La reforma del estado del bienestar
El estado del bienestar va a sufrir en los próximos años una profunda reforma, debido a los fuertes déficits fiscales y al envejecimiento de la población. Al mismo tiempo, se está gestando un cambio en la forma de entender el gobierno por la ciudadanía que exigirá nuevos modelos de participación de la sociedad civil en la vida pública.
- El número de personas mayores de 65 años superará en 2045 al que menores de 15 años por primera vez en el mundo. Este hecho ya se produjo en 1998 en el ámbito de los países desarrollados, mucho más envejecidos.
- Las personas mayores de 60 años representaban el 8% de la población mundial en 1950; el 11% en 2009; y se espera que esta cifra alcance el 22% en 2050.
- Los retos sanitarios mundiales serán de gran magnitud, con una población mayor de 60 años de más de 2000 millones de personas en 2050, frente a 650 millones en 2010.

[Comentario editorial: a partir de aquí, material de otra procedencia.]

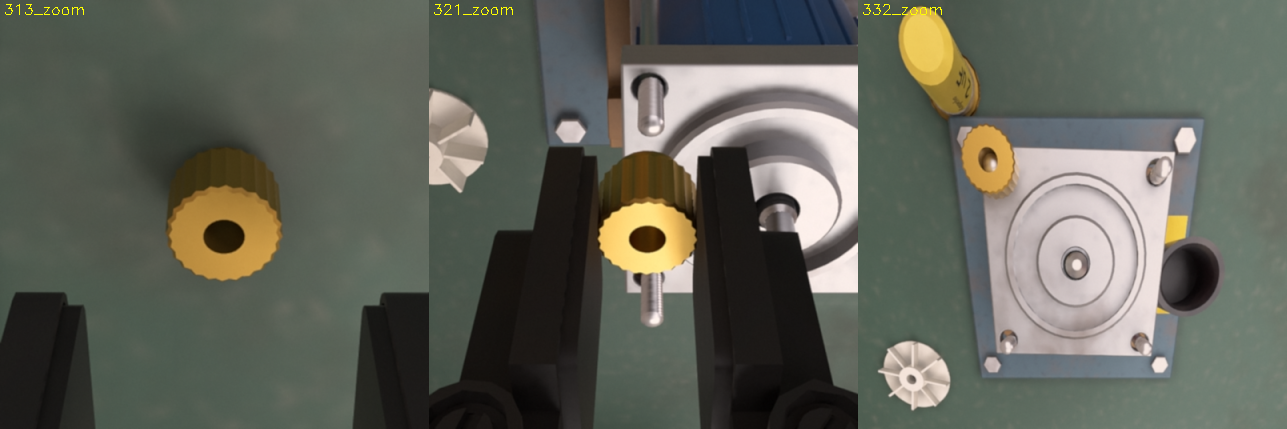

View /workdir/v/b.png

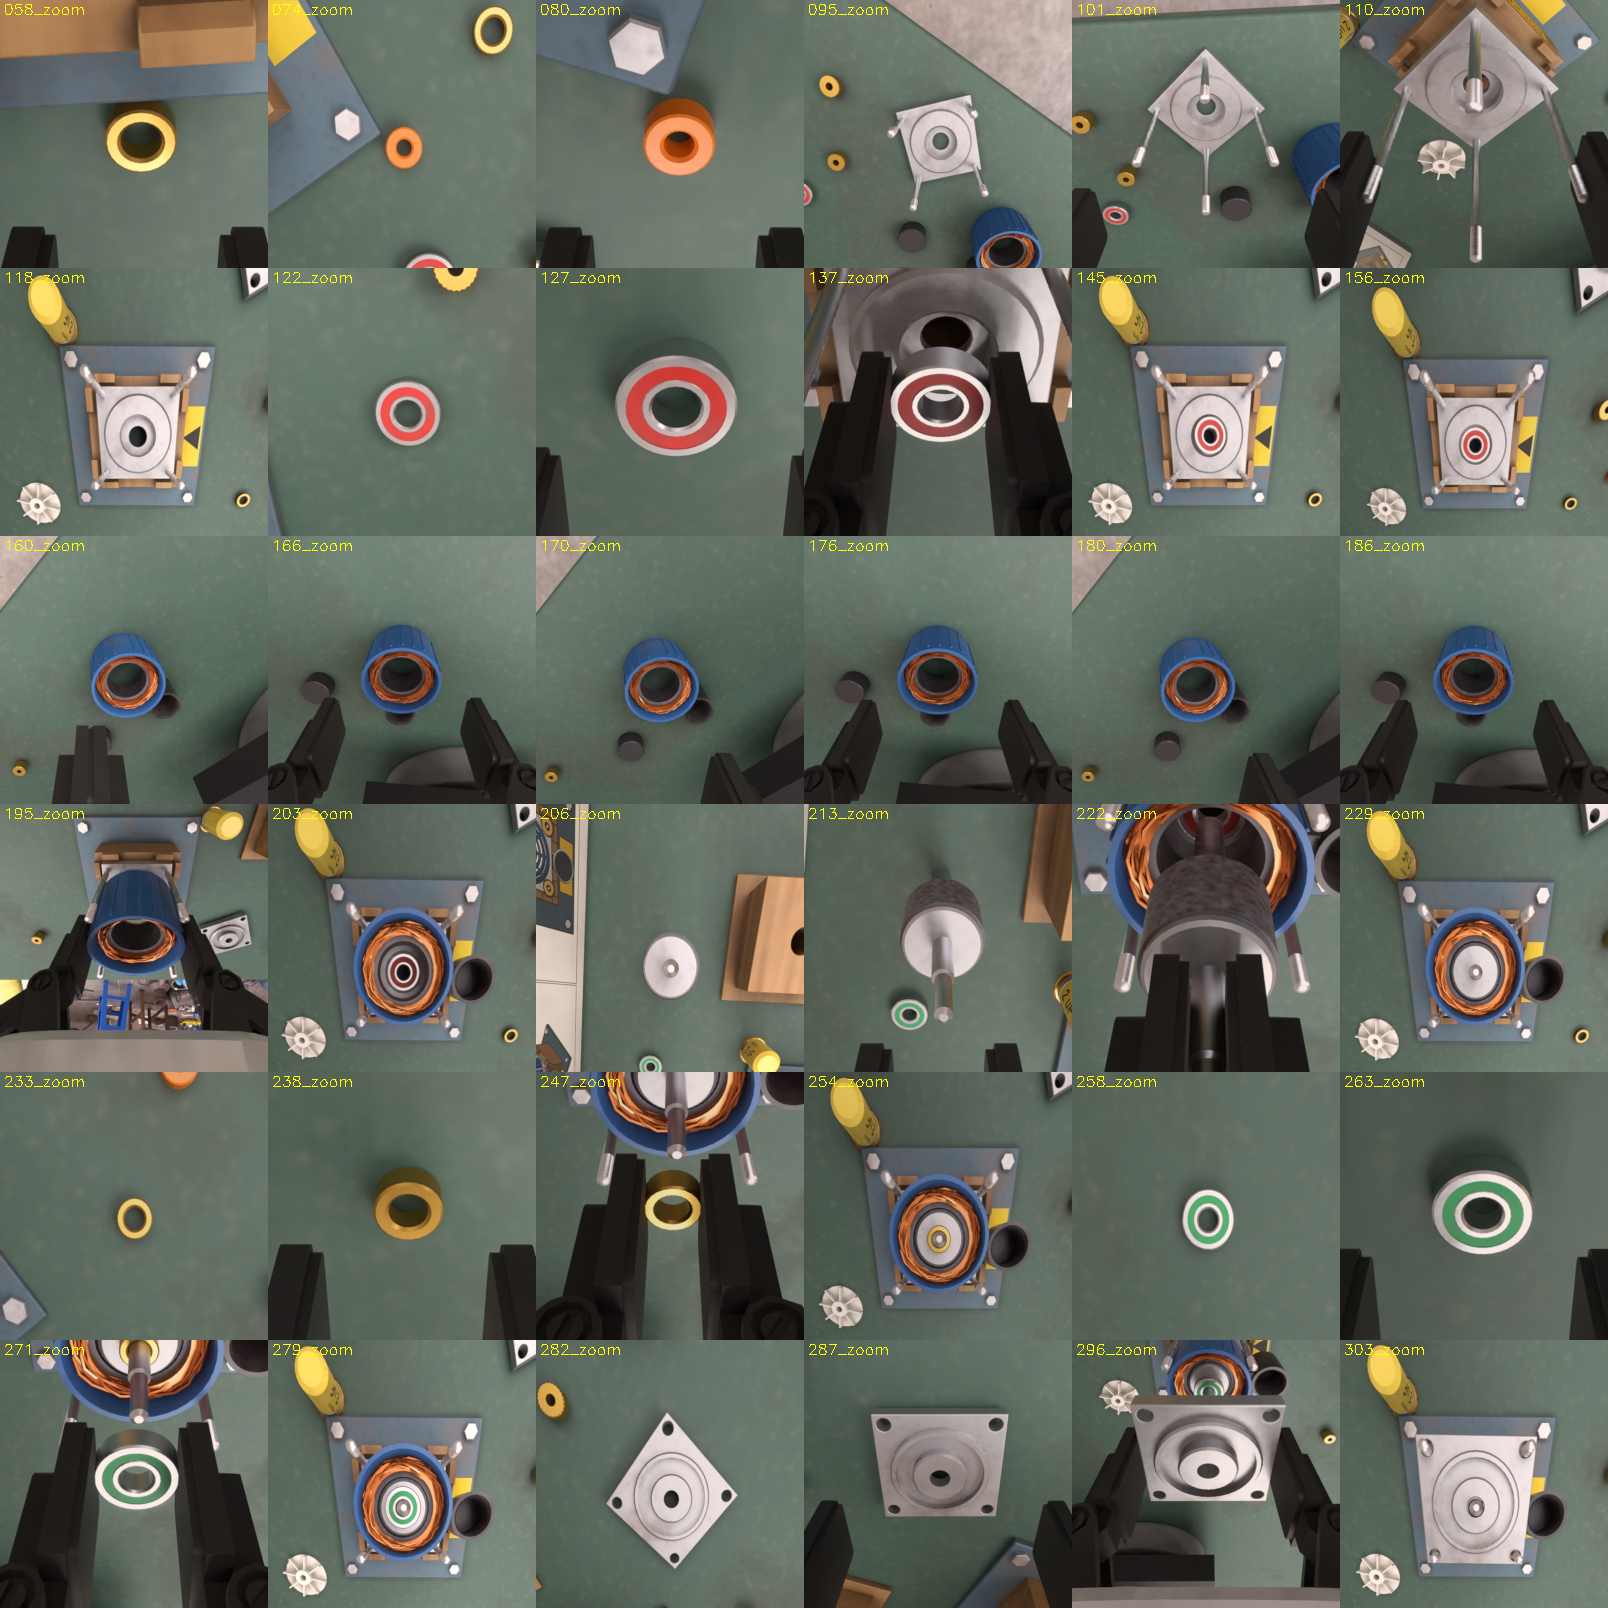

- El envejecimiento de la población y el fuerte desequilibrio entre ingresos y gastos públicos en los países desarrollados conducirán a reformas profundas del estado del bienestar, uno de los mayores logros del siglo XX.
- Un ejemplo: en los Presupuestos Generales del Estado 2013 de España, la amortización e intereses de la deuda y la aportación para pensiones y desempleo representará casi un 60% del gasto total comprometido.
- En los próximos años, se aprobarán políticas fiscales y monetarias heterodoxas. La mayoría de los países desarrollados deberá combinar fórmulas de reducción del gasto y subidas de impuestos para poder hacer frente a los fuertes déficits acumulados.
- El alargamiento de la esperanza de vida y la insostenibilidad del sistema público de pensiones conducirán a un retraso de la edad de jubilación. En 2050 será normal trabajar hasta los 72-75 años.
- Las pensiones medias serán más bajas, debido a una disminución del importe máximo de las pensiones públicas y a la fijación de una pensión mínima de subsistencia.
- Se producirán cambios globales en los sistemas de pensiones, sustituyendo progresivamente aquellos totalmente públicos, por sistemas mixtos público-privados de capitalización voluntaria.
- Se prevén cambios globales en el estatuto de los empleados públicos, modificándose los sistemas de acceso y remuneración. Los puestos de los funcionarios perderán su carácter de inamovilidad y su retribución será variable en función de su aportación.
- En los próximos años, se incrementarán las subcontrataciones y las colaboraciones público-privadas, mediante las que los gobiernos buscarán mejorar la eficiencia y la flexibilidad, tanto en inversiones como en la gestión de los servicios públicos.
- La presión global conducirá a una demanda de mayor democracia y participación ciudadana. Mientras en 1950 sólo existían en el mundo 22 países con democracia formal, en 2012 son 120 los países con forma de gobierno democrática.
- La pérdida de credibilidad de partidos políticos tradicionales provocará cambios en su funcionamiento y en los sistemas de representación, tales como demanda de listas abiertas, circunscripciones más reducidas y ejercicio de mayor control por parte de los votantes.
- La sociedad civil se organizará en grupos de presión con creciente poder de influencia y participación en la vida pública, demandando cada vez más el establecimiento de mecanismos de control del gobierno y una mayor transparencia.